Я осторожно потянулся за своей чашкой — занятие совершенно противоестественное, когда сидишь, утонув в огромном мягком кресле, и ухватился за блюдечко. Чашечка была заполнена до краев и пылала желанием поделиться своим горячим содержимым со всем окружающим, включая стол, пол, кресло и мою одежду. Посему, держа ее на блюдечке как факел с олимпийским огнем, я не менее осторожно начал вползать на кресло обратно. Где-то за десяток сантиметров до заветной цели рука дрогнула, и чашечка тут же выпустила густую коричневую крокодиловую слезу по своему боку. Разозлившись, я плюнул на аккуратность и быстро вернулся в нормальное сидячее положение, что стоило еще двух коричневых следов на чашке, но теперь, наконец-то, я мог продегустировать напиток.
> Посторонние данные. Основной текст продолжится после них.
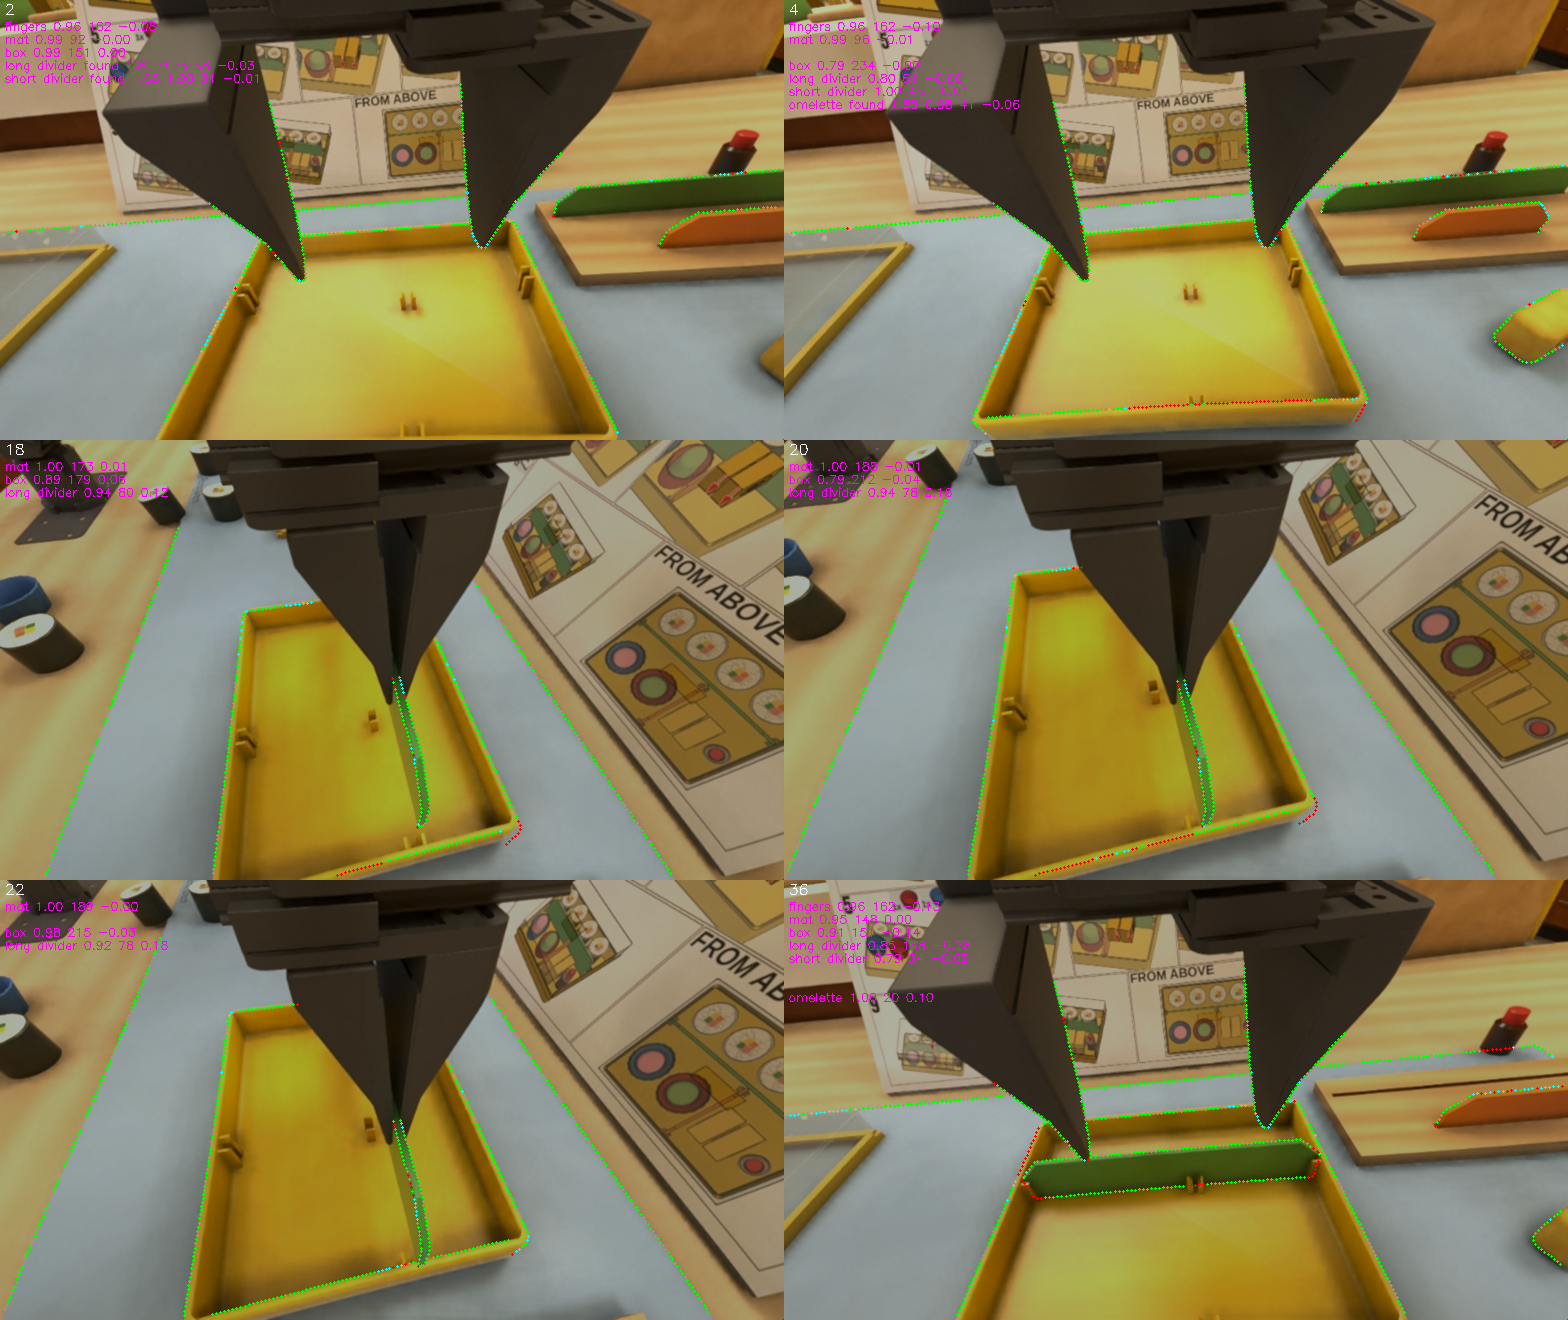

Проще было эту чашечку пролевитировать к себе, пришла в голову запоздалая мысль, пока я представлял как по-идиотски я только что выглядел. Впрочем, ладно, и так сойдет. Зато тренировка в координации движений, решил я про себя и, принюхавшись, осторожно отпил маленький глоток. И чуть не поперхнулся. Андрей оказался любителем кофе по-турецки, то есть без сахара. А если учесть, что это и правда был ядреный эспрессо — как когда в хорошем аппарате вроде DeLonghi кладут двойную порцию, а воды пускают хорошо, если на одну — то ощущения вышли сильные.